Monday, 29 August 2016

New Motherhood - The Spoilers (Series)


There are these defining moments in your life when you realize you've finally got your shit together and you're doing the best you can in your microcosmic world and it makes you feel elated.

If you're a mom and you're reading this, I know what you're thinking. "Pfff...Like that ever happens." 

But if you're going to be a mom, I know that you've been struck by this feeling more than once. For starters, the moment you entered into that comfy zone where you openly started expressing an interest in going at it unarmed (without your birth control ammunition) it was greeted with an unreal enthusiasm and wild cheers from your entourage. Some of them said ," Oh I'm so happy for you dear!" or "I'm gonna be such a cool aunt!". The rest, the ones who were already on the other side, immediately got to the business of referencing formula feeds, stroller brands and words you'd heard for the first time like 'epidurals', 'doulas' and 'lactation' were tossed around. Despite all the mumbo-jumbo, everyone gave you the general reassurance that you're already on top of your game and you're gonna be a great mom! No wonder then, you start anticipating, a bit too obsessively, for those two pinky-winky lines, looking forward to your first pee and candle-lit ovulation nights.

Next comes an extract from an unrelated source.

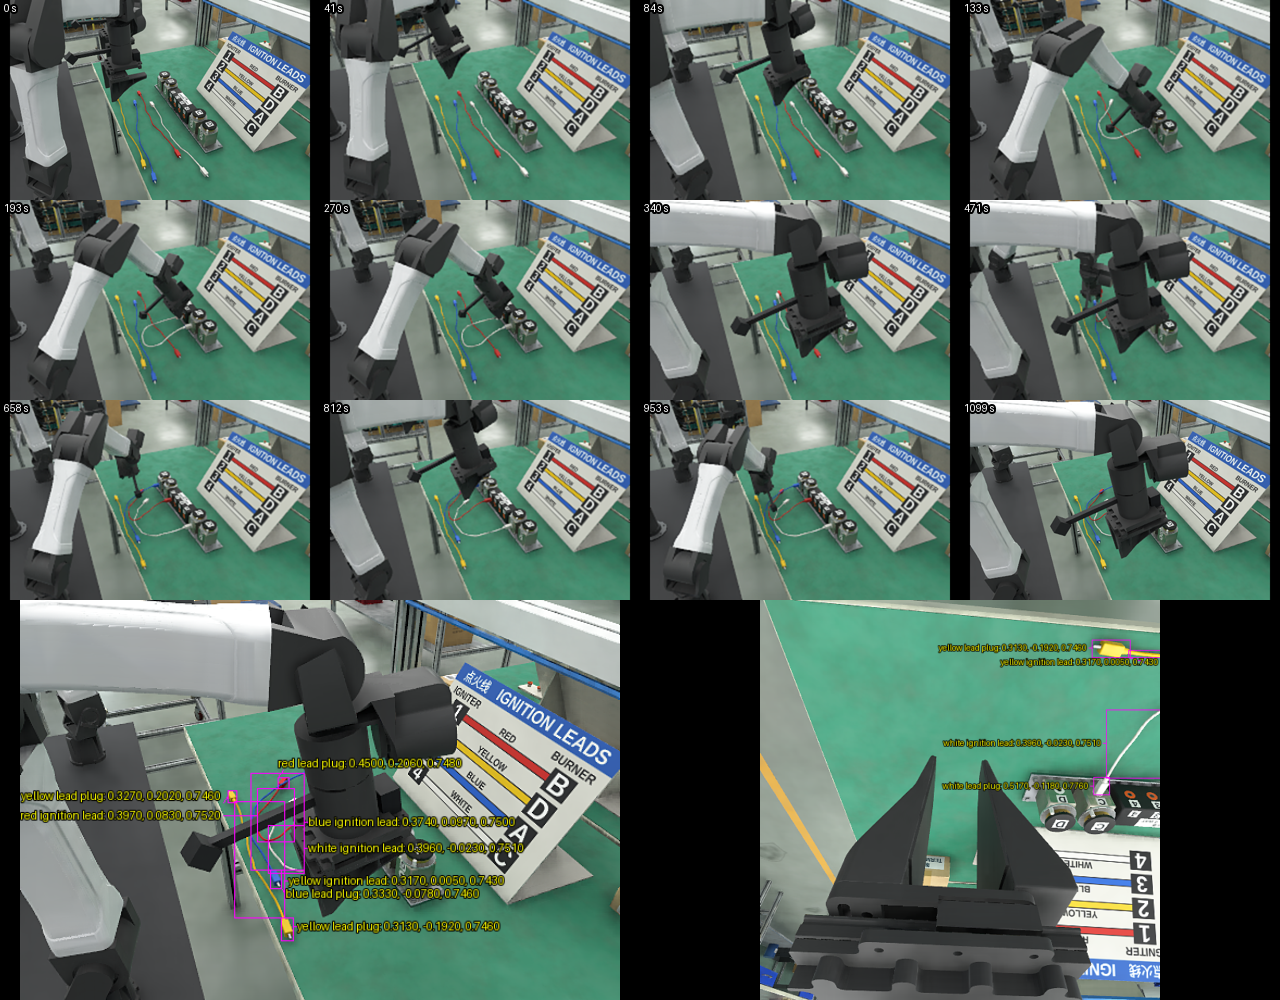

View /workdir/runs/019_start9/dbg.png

But it also gets you wondering, "Well, I've been an aunt before. I know what's coming. But I mean do I really know what's coming? What are these mums with their dark secrets and darker under-eye pools not telling me?"

And then you think, maybe I'll Google about it, you know, just to get a heads-up. But Google's known to freak you out. Remember the time you typed "Headache" and "Symptoms" into it and you were led to believe you may potentially have meningitis?

Here's what your mommy friends may be telling you: "Motherhood is challenging." Here's what they aren't telling you: "On occasions, it is bone-crushing. And nerve-wrecking." What they're telling you: "Motherhood is empowering." What they're not telling you: "Ever tried negotiating with a toddler for basically anything? We don't know shit girl!"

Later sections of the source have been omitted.